My father and I remember the next part differently. As I remember it, the decision, as Nick said it had to be, was left to me. Who else could know what it was like from the inside? I spent days and days going back and forth, choosing and then reversing that choice. It was one of the hardest decisions I’ve ever had to make. Lefty or righty? Righty or lefty? To be or not to be? My mom and dad would come out onto the court and videotape me from different angles, helping me examine the question in every possible way. In the end, I decided to stick with what I knew, with what I am, with what I’ve always been. I’m a righty. If I’d been seven instead of twelve years old, maybe I would have chosen differently. But if I switched hands at twelve, then I’d really have been going back to square one. I would lose all those seasons and all those years of work and development, all those hours with Yudkin, and Bollettieri, and Sekou, and Robert, all those matches on all those blistering days. I just didn’t have that much strength in my left arm. I had never developed it. That was especially evident when I hit a lefty serve. I’d be taking a big step back. In the end, I just did not have the energy or desire or faith to make such a radical change. I told my father, and Nick, and Robert, “I’ve always been a righty. That’s what I’m going to keep on being.”
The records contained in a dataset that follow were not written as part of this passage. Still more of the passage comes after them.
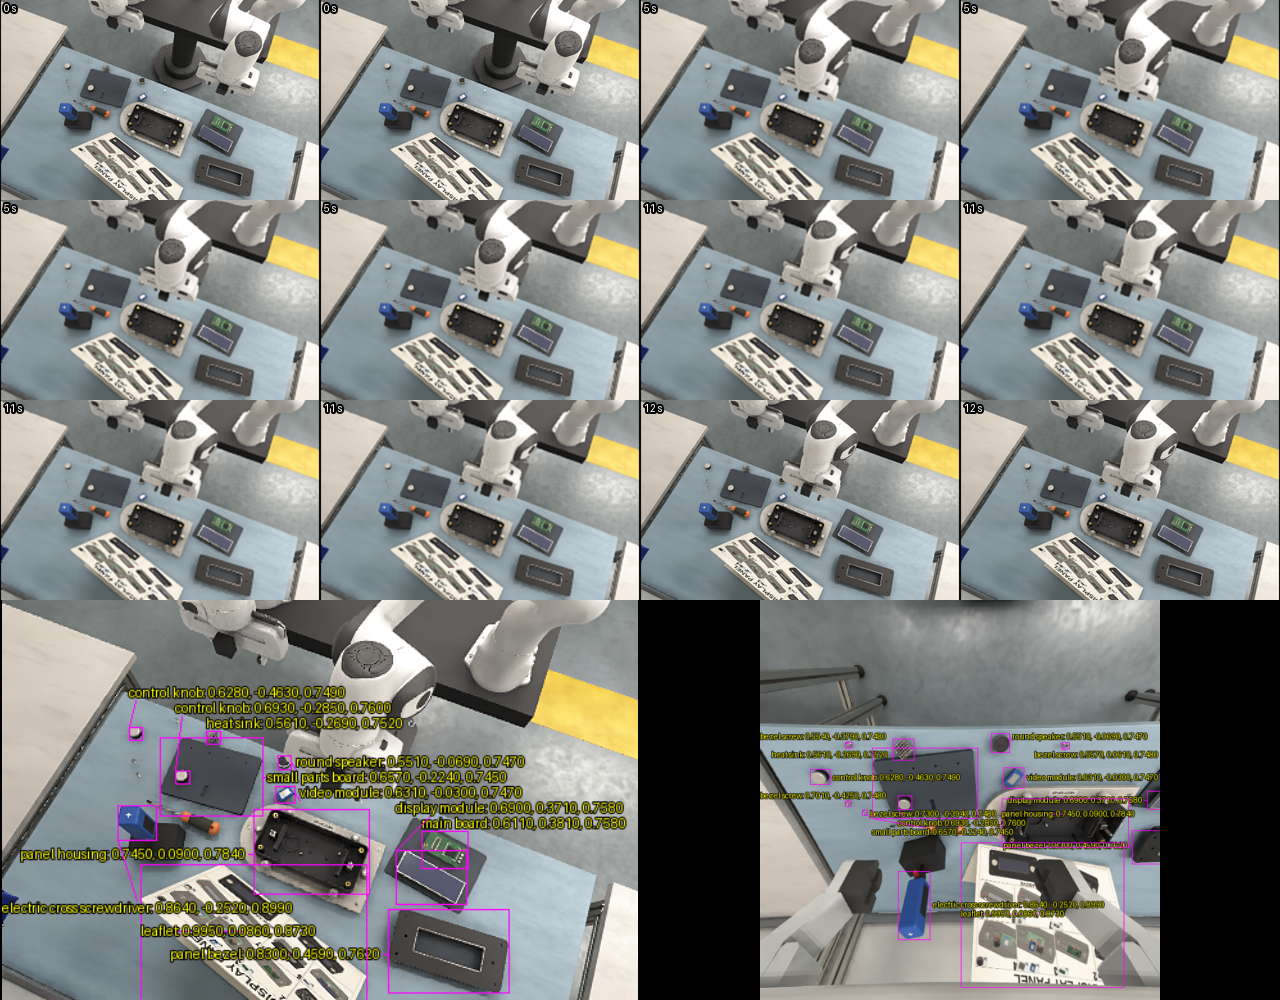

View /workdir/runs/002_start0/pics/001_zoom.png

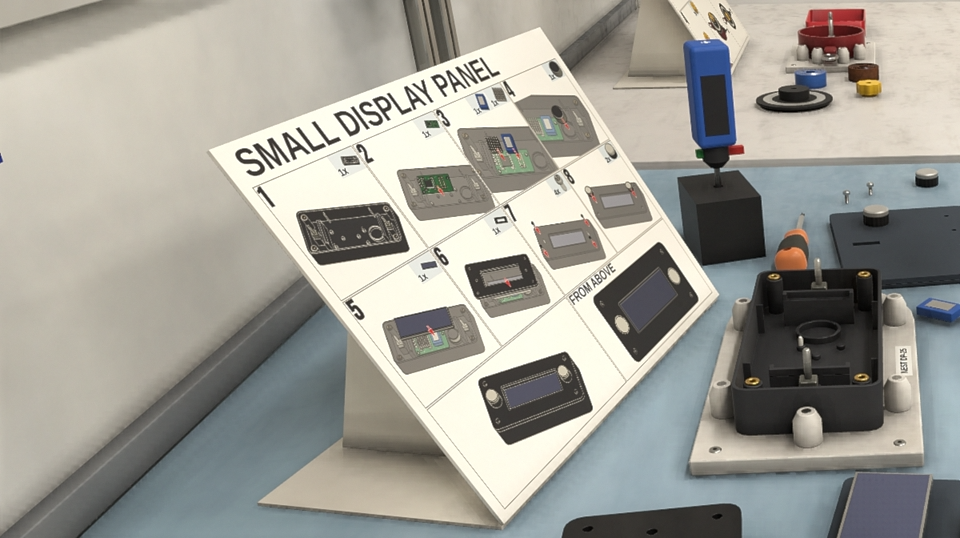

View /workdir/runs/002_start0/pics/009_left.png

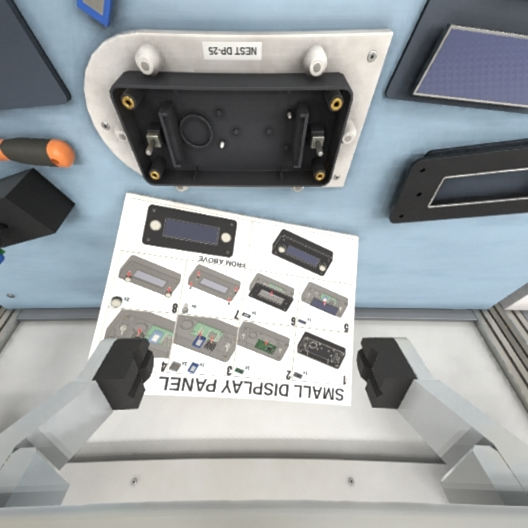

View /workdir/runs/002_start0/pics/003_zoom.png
“Good choice,” said Nick. “Now let’s get back to work.”

This lefty-righty adventure, even without the permanent switch, did actually affect my game. First of all, it really built up my backhand. In the old days, a coach would tie a young basketball player’s right hand behind his back to develop his left. That’s what it was like for me: all those weeks of playing lefty really worked up and developed my backhand. Like Robert said, it became my weapon. Backhand, down the line, my favorite shot.

My father remembers the decision being made in a different way. (At times, when we talk about the past, it’s as if we’ve been living in two different worlds.) He says the choice was made not by me but by him. By him! “How could such an important decision be left to a child?” he asks, shrugging. He had indeed been shaken by Nick Bollettieri and what he said on the court that day—“You have to make a choice. Otherwise, she’s going to be half as good at both and not nearly as good at either”—but he couldn’t make up his mind. Lefty was like the moonshot—it could transform everything—but righty was logical and smart. Look at how much success I’d already had with my right hand. So he hesitated and delayed.

“What were you waiting for?” I asked.

“What I’m always waiting for,” he told me. “A sign.”

It finally came at the end of dinner at a friend’s house—a tennis friend. Yuri held a dessert dish in one hand and a coffee mug in the other. He wandered into the living room, put the dish and cup on the coffee table, and sat on the couch to look at a stack of tennis magazines. He flipped through one at random. It fell open to the horoscope page. “Astrology Corner,” he told me. “And it said, right there, in black and white, I swear, Maria, it said: ‘The number one women’s tennis player in the world will have the initials M. S. and she will be right-handed.”

Yuri never mentioned my left hand again.